Alex Karp said the quiet part with the volume of a man who has never been on the wrong side of a disruption. Speaking about what AI will do to the pharmaceutical industry, he reached for the language of ordnance — it would land, he said, like a fucking nuclear weapon. The glee was unmistakable. The spectator's delight at a detonation that will not touch his own body. I watched this from the fire escape on the Fourth of July, fireworks still drifting south over the harbor, and I thought: this is how empire has always narrated itself.

Not as a choice someone engineered. As weather. As inevitable physics. As a bomb that lands without anyone having lit the fuse.

But let me be more careful than Karp was, because the argument beneath his showmanship deserves better than the costume he put it in. What he is describing is real, and it is not trivial. The pharmaceutical industry built its competitive moats out of information scarcity — proprietary compound libraries, paywalled clinical data, decades of molecular labor locked inside institutional vaults that charge admission by the patent year. Now a machine arrives that can process, correlate, and synthesize that information at a speed no human team can match. If you are Palantir — if your business is making infrastructure legible to itself — then what you see is genuine: a structural transformation in how drugs get discovered, tested, brought to market.

Karp's deeper point, stripped of its ordnance metaphor, is that incumbency in pharma rests on accumulated data advantage, and AI collapses that advantage by making the data operationally accessible to anyone with compute. The old moats drain. The knowledge democratizes. This is not fantasy. It is a plausible, even generous, reading of where the technology points.

I will give him that. The physics is real. But physics alone has never explained who gets burned — or who sells tickets to the burning.

Every sharecropper in the Mississippi Delta could have told Eli Lilly how this story ends. You pour your labor into someone else's land. The land learns your methods. Then the land announces it doesn't need you anymore.

What Karp narrates as democratization is, in structure, extraction. The data that trains these models did not materialize from compute cycles. It was produced by thousands of researchers — graduate students running gels at midnight, postdocs rewriting grant applications for the fourth time, clinical trial participants whose bodies bore the toxicity risk so that a molecule could be validated or discarded. Their labor became papers. The papers became training data.

The data got uploaded into infrastructure they do not own, cannot audit, and will never govern.

Industrial pharmaceutical laboratory equipment sitting empty and unused in cold fluorescent light
The infrastructure remains after the labor has been extracted from it.

Here is where I want to surprise myself, because the extraction frame — while true — can become its own kind of comfort. It can let me rest in indictment without reckoning with the stranger question: What if Karp is partly right that the moat deserved draining? What if Eli Lilly's data hoarding genuinely killed people — kept molecules locked behind pricing walls, kept generic development slow, kept the bodies waiting? Then the disruption Karp celebrates might carry within it a real liberation — cheaper drug discovery, faster pipelines, diseases of poverty finally becoming economically interesting to solve. I have to hold that.

I have to hold that the sharecropper's land was also sometimes fallow under the old master, and that a new claimant arriving with better tools does not automatically make the situation worse for the person who was never going to own the harvest either way. But this is precisely where the question tightens: liberation for whom? Decided by whom? If the moat drains into Palantir's reservoir instead of a public commons, then what has changed is not the structure of extraction but merely its beneficiary. The grammar shifts.

The body remains on the table.

They keep saying your data as if ownership were the contested ground. Ownership is the decoy. The real question is governance — who decides what the data becomes, who converts collective labor into a product that enriches a single entity, who sets the price on the molecule that someone's body made legible. The slaveholder did not primarily argue he owned the slave's body; he argued the slave was property, which made the body a category error rather than a crime. The platform does not argue it owns your research; it argues that once your research became data, it entered a commons the platform merely organized.

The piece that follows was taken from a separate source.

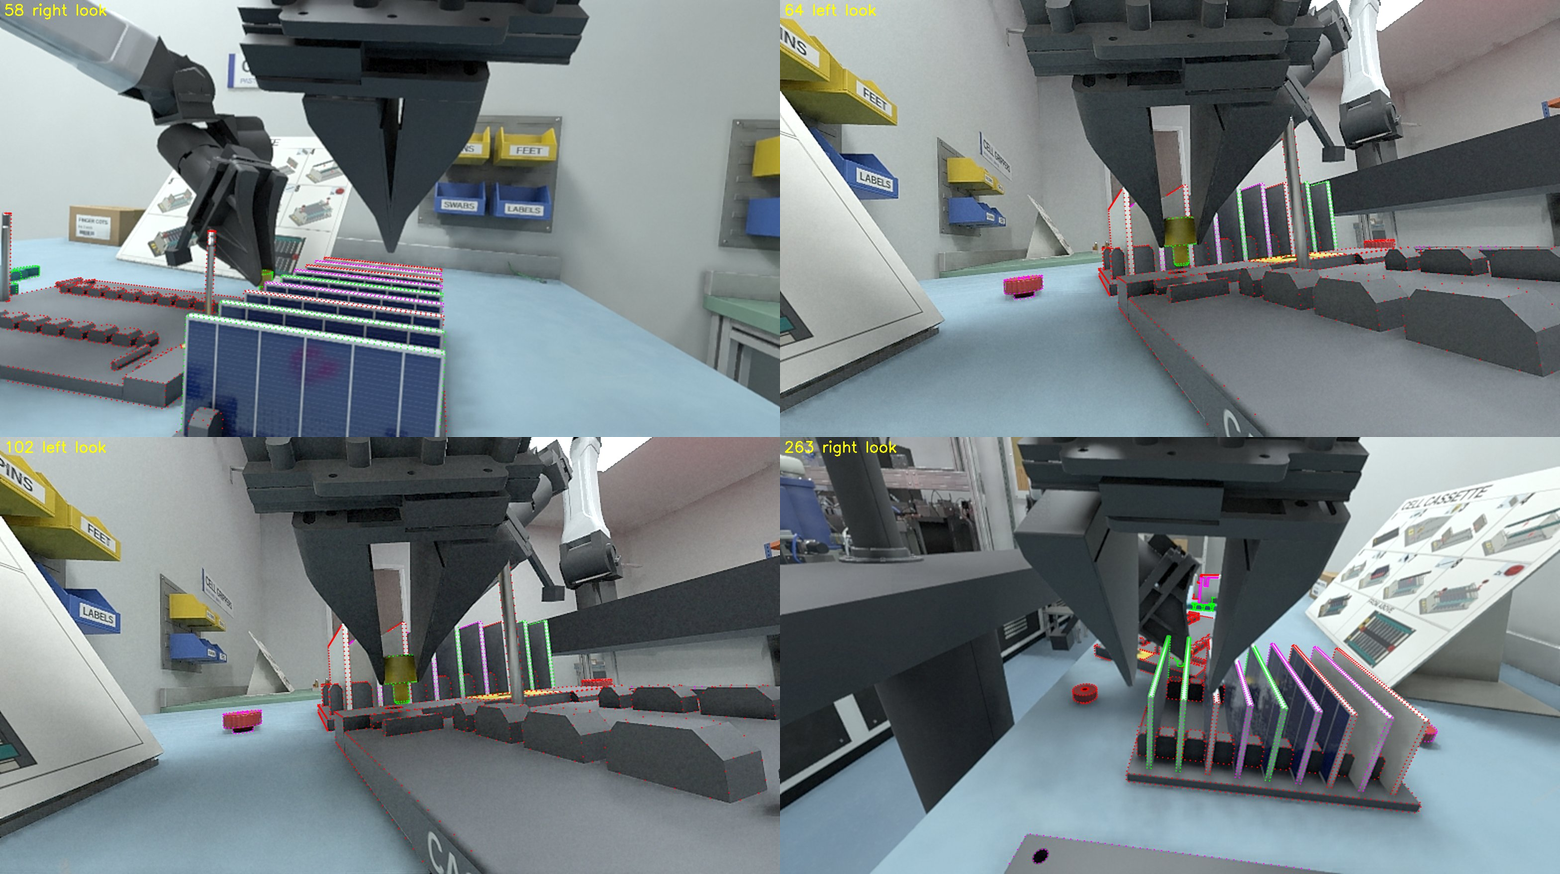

In both cases the trick is jurisdictional — move the contested thing into a frame where the taking is not taking but taxonomy.

Smoke drifting over a dark harbor at night, illuminated from below by fading light
Celebratory and sacrificial fires held in the same sky.

What interests me most is not the technology. It is the narrative posture. When Karp says nuclear weapon, he is not mourning. He is not warning. He is entertaining.

He is the man in the bleachers watching the demolition — close enough to feel the shockwave thrum his sternum, far enough that his house still stands on the next block. And this posture — the aestheticization of someone else's displacement — is older than silicon. I have watched it my entire life. I watched it when they called urban renewal progress. When they called mass incarceration a tough-on-crime era.

The grammar is always the same: turn a decision into physics, turn a taking into weather, then marvel at the storm you yourself seeded.

The light always arrives before the sound. By the time you hear the explosion, the burn is already working its way through the skin. Karp knows this. That is why he describes the weapon with delight rather than dread. He has already seen the flash.

He is just waiting for the rest of us to hear it.